The Lord speaking into my son's life held such relevance through the years as he struggled with insecurities, pain, anxiety, and current drug addiction. It was a promise.
God keeps His promises.
Even though He engraved His promise on my heart, I still doubted. I forgot His promise over the years. I fell away.
I lacked hope.
I try to imagine what it was like for the Israelites who'd wandered in the wilderness for 40 years. Their fearless leader, Moses, had just passed away, and a new leader was taking them into the Promised land. They must have had great doubts as to whether they would ever see this land, even though God had long ago promised it to His people.
In His spectacular way, the Lord brought them into the land through the high running waters of the Jordan river. He parted the waters so that they could walk through the middle, but He instructed His people to gather 12 stones from the bed of the Jordan, one for each tribe.
In the middle of the dry bed, they gathered the stones. When they reached the other side, they built an altar of remembrance. The Lord taught them, in this way, how to create an outward sign of God's might and protection in their lives with a tangible altar.

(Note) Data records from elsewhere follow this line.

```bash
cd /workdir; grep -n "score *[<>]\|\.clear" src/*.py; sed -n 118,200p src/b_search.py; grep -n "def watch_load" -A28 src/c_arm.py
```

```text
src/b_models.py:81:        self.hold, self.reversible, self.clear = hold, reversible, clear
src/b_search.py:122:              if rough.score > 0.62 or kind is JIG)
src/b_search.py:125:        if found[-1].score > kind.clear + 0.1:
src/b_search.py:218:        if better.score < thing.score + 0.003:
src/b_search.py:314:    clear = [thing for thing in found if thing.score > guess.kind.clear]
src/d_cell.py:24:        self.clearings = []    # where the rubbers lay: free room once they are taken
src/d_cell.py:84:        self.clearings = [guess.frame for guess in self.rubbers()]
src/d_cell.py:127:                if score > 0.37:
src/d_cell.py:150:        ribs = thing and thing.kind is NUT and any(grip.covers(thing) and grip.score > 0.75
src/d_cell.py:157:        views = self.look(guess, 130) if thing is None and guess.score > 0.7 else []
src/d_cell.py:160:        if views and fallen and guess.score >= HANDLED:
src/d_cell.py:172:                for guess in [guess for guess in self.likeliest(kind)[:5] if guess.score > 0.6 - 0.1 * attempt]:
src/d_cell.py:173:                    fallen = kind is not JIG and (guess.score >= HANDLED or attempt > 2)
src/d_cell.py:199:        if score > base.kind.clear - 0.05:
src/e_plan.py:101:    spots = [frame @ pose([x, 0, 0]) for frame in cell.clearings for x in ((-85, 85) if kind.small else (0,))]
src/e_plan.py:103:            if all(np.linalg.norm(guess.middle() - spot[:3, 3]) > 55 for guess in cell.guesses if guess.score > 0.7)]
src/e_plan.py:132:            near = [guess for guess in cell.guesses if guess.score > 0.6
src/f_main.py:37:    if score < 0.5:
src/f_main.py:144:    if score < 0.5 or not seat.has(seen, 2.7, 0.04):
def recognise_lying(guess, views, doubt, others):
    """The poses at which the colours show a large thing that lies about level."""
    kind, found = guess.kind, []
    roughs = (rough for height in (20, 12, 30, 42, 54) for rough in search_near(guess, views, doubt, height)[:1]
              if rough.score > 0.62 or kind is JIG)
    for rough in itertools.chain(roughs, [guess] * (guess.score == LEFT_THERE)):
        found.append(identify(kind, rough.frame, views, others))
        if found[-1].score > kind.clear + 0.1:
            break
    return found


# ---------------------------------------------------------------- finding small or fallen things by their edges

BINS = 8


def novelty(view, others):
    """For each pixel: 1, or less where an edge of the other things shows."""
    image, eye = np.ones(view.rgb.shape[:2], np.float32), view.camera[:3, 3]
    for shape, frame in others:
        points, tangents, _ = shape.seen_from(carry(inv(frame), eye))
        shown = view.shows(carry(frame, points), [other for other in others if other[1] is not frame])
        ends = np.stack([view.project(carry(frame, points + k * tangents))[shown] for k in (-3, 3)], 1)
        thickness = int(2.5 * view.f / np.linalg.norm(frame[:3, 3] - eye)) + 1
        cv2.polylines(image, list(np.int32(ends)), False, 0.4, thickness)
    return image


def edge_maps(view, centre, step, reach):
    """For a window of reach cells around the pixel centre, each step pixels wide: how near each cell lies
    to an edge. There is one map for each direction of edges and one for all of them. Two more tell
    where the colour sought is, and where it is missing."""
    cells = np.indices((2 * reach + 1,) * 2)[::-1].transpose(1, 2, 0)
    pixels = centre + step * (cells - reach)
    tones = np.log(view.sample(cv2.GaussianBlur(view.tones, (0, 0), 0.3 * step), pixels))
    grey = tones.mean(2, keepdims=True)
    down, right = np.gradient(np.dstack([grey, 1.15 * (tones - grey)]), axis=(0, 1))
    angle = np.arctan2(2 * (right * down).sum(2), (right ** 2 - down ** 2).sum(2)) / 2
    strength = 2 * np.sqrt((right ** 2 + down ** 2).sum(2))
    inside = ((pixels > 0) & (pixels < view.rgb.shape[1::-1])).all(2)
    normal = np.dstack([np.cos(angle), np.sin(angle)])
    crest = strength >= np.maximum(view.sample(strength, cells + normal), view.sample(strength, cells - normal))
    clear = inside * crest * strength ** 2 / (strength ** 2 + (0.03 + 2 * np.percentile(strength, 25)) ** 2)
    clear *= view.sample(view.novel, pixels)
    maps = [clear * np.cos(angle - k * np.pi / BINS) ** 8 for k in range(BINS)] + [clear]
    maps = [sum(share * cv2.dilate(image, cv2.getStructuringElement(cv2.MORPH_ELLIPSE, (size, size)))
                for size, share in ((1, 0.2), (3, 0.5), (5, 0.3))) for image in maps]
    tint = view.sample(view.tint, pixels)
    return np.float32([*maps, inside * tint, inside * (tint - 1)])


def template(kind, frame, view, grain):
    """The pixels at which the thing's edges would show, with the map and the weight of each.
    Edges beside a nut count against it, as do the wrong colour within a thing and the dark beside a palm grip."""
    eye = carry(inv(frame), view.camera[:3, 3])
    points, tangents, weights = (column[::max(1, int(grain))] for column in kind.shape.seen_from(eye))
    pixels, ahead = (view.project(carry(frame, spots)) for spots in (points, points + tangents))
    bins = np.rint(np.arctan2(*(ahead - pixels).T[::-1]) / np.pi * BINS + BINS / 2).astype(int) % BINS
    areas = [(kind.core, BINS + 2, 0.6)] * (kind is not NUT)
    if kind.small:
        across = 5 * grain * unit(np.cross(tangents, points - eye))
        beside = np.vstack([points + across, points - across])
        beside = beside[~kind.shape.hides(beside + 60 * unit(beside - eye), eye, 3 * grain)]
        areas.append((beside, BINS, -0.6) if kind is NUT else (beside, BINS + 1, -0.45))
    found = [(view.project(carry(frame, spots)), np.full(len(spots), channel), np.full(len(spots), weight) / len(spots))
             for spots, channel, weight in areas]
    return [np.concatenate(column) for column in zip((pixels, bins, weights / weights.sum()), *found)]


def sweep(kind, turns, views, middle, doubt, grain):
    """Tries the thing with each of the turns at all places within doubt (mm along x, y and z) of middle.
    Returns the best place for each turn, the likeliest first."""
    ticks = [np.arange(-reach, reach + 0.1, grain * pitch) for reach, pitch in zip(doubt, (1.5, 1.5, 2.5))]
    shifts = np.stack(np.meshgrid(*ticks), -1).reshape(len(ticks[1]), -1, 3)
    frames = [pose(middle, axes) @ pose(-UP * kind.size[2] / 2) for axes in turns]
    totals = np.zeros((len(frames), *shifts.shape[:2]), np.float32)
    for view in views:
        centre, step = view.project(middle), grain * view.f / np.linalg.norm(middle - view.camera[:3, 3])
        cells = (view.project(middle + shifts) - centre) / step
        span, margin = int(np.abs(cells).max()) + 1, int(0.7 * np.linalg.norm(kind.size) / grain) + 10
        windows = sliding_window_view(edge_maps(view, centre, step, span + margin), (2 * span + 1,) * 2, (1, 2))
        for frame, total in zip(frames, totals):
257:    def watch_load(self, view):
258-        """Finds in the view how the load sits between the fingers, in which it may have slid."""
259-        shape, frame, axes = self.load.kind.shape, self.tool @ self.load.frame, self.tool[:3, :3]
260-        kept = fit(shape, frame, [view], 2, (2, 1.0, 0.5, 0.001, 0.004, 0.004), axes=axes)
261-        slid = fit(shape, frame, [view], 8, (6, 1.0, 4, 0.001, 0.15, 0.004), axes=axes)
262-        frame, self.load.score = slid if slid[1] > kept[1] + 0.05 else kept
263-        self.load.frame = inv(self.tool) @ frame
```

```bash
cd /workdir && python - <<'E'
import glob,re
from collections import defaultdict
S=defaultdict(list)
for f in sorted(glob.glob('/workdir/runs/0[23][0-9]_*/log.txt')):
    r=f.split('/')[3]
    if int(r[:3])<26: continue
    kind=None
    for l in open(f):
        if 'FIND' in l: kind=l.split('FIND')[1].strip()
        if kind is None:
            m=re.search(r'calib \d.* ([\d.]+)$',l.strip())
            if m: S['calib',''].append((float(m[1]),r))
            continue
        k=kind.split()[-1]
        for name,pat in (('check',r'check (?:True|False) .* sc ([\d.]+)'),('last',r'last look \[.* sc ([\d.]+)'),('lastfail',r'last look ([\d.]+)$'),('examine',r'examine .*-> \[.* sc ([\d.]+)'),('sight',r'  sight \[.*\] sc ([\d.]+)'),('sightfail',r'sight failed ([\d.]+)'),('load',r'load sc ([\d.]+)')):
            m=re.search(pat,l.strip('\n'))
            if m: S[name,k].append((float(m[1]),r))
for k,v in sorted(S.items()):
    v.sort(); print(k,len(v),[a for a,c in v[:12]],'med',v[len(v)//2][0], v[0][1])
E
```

"Then you shall tell them that the waters of the Jordan were cut off before the ark of the covenant of the Lord. When it passed over the Jordan, the waters of the Jordan were cut off. So these stones shall be to the people of Israel a memorial forever." Joshua 4:7
The Lord is aware of our great weakness of forgetting what He has done in our lives. He asks us to visit one another and talk about the memorials in our lives. He asks us to point others to His greatness by sharing our stones of remembrances.
I confess I spent several years in worry and anxiety over my son's wayward lifestyle. I was so busy dwelling on everything wrong that I couldn't see where God had intervened to do right. When God appeared to be silent, I forgot to lean on His promises.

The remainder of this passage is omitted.